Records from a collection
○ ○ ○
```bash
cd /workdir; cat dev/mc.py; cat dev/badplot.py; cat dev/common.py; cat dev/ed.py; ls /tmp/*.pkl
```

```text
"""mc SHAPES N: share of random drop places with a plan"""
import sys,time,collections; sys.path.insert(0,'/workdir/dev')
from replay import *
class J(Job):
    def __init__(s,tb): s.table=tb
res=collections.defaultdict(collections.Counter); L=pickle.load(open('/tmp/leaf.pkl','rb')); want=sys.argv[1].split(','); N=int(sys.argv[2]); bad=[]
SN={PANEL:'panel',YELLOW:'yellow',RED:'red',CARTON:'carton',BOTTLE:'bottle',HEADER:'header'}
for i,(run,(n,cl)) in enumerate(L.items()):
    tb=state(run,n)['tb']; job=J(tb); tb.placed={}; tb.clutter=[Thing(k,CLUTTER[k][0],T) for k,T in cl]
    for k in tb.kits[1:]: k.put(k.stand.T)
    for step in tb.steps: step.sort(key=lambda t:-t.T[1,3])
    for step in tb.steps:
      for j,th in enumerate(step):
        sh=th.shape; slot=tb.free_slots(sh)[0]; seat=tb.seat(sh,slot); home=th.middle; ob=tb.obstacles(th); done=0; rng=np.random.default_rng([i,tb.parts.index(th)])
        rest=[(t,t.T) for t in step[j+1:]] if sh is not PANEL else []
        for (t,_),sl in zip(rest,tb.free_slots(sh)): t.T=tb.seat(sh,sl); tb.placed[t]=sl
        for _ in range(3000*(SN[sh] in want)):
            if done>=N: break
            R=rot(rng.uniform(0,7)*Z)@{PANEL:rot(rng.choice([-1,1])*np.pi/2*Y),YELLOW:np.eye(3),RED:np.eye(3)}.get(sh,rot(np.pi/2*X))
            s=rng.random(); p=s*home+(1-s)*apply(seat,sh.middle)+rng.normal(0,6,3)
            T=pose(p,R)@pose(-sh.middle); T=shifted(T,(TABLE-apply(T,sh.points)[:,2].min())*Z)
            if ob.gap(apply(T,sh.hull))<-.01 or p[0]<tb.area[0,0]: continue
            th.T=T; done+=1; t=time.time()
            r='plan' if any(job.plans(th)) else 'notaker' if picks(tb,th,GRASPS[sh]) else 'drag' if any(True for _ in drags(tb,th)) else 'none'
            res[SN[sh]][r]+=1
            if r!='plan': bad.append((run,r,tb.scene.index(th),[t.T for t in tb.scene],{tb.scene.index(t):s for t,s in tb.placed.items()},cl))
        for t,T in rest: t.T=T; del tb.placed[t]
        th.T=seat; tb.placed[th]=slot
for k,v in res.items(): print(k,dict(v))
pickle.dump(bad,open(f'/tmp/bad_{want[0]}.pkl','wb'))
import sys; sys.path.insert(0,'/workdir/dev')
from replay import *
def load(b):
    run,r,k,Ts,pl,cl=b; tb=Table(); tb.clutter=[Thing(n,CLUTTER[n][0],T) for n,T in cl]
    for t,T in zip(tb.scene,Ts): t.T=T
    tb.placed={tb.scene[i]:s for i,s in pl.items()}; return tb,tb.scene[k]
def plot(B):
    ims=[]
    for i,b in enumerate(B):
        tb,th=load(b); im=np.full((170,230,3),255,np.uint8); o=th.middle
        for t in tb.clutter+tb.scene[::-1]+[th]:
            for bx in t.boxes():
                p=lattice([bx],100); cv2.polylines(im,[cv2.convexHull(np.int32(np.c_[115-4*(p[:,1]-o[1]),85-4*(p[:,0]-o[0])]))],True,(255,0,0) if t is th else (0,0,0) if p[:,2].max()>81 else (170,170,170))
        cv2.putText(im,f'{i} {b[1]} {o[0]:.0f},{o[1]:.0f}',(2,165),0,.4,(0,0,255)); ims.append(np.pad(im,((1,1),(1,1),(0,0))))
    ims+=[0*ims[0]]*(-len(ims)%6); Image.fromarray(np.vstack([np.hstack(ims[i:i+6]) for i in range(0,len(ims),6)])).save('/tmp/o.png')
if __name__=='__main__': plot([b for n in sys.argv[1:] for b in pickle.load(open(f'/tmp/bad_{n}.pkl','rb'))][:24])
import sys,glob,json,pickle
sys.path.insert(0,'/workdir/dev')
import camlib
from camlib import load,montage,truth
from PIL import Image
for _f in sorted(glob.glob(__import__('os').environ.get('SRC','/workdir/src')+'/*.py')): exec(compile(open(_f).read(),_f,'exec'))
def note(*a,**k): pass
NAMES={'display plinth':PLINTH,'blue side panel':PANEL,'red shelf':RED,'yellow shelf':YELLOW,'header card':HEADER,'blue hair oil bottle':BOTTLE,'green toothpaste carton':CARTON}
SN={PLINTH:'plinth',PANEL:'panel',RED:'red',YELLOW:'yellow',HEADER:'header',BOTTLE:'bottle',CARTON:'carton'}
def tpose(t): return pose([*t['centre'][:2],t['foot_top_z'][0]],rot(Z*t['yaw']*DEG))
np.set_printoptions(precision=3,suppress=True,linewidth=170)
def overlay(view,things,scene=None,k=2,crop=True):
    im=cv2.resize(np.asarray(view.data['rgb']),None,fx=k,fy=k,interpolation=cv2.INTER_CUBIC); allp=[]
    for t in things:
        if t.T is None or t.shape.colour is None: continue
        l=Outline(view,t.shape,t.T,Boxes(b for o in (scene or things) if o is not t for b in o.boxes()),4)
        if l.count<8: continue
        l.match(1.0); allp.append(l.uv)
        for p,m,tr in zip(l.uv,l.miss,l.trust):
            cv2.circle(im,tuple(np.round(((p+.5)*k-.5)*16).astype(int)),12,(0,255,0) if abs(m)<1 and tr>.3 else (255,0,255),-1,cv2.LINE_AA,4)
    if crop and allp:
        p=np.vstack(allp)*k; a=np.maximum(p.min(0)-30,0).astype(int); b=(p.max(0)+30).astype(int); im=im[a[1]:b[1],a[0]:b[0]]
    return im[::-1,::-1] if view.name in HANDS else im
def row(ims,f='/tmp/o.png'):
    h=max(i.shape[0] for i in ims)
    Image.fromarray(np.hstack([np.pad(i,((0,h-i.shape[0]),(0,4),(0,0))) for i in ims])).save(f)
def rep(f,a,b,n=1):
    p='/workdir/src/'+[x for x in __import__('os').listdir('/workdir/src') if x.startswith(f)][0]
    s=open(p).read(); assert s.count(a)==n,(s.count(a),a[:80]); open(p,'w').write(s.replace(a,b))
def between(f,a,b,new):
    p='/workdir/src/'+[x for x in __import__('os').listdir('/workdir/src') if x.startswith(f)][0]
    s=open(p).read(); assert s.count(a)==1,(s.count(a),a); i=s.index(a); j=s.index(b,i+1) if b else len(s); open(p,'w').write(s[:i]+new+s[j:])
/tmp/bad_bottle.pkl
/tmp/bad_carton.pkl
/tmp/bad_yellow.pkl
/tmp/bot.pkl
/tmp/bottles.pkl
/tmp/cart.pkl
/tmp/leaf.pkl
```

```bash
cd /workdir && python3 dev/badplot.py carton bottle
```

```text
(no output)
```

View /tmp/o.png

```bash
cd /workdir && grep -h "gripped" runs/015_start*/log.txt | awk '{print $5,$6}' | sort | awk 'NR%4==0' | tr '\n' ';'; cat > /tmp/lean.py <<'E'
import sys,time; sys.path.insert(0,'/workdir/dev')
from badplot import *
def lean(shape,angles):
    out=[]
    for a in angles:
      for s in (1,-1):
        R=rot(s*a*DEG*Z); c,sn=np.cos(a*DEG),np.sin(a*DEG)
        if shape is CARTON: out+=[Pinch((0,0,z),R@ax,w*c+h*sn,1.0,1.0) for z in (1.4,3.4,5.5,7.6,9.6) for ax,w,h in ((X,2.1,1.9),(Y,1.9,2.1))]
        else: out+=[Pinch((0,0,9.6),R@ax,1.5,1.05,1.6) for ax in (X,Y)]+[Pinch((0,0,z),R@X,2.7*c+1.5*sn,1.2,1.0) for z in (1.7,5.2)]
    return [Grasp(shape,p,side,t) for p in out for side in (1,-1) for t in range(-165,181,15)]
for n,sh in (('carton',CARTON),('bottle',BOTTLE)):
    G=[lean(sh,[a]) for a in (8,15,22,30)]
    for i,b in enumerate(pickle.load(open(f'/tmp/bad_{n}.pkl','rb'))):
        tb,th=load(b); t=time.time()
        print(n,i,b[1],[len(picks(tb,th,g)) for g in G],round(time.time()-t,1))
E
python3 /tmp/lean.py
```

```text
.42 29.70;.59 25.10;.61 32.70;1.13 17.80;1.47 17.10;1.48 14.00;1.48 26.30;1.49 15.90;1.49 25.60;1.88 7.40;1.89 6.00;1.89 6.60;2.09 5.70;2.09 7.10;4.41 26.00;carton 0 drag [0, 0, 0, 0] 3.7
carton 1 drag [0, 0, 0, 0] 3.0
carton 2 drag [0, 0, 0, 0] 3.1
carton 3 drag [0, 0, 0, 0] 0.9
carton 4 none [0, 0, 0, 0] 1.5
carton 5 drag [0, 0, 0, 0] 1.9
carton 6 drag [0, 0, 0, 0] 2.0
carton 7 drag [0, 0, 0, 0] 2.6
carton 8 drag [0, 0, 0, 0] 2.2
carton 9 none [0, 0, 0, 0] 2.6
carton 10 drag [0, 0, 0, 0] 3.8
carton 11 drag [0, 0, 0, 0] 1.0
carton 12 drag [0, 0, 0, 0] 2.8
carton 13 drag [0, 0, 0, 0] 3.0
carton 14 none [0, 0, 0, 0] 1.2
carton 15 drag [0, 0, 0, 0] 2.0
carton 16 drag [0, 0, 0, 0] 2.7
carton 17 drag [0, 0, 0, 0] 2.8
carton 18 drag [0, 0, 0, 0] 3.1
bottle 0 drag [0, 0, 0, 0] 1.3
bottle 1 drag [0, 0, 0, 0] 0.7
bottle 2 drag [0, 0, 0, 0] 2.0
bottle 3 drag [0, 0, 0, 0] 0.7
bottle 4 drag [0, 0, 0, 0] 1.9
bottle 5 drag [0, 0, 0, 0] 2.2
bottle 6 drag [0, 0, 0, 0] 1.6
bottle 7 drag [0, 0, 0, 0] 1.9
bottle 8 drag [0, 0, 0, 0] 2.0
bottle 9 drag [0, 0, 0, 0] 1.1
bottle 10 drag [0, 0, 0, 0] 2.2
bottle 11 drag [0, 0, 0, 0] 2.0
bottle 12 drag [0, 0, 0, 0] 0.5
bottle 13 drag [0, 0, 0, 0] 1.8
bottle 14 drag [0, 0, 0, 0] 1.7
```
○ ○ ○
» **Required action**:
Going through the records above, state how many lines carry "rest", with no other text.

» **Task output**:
3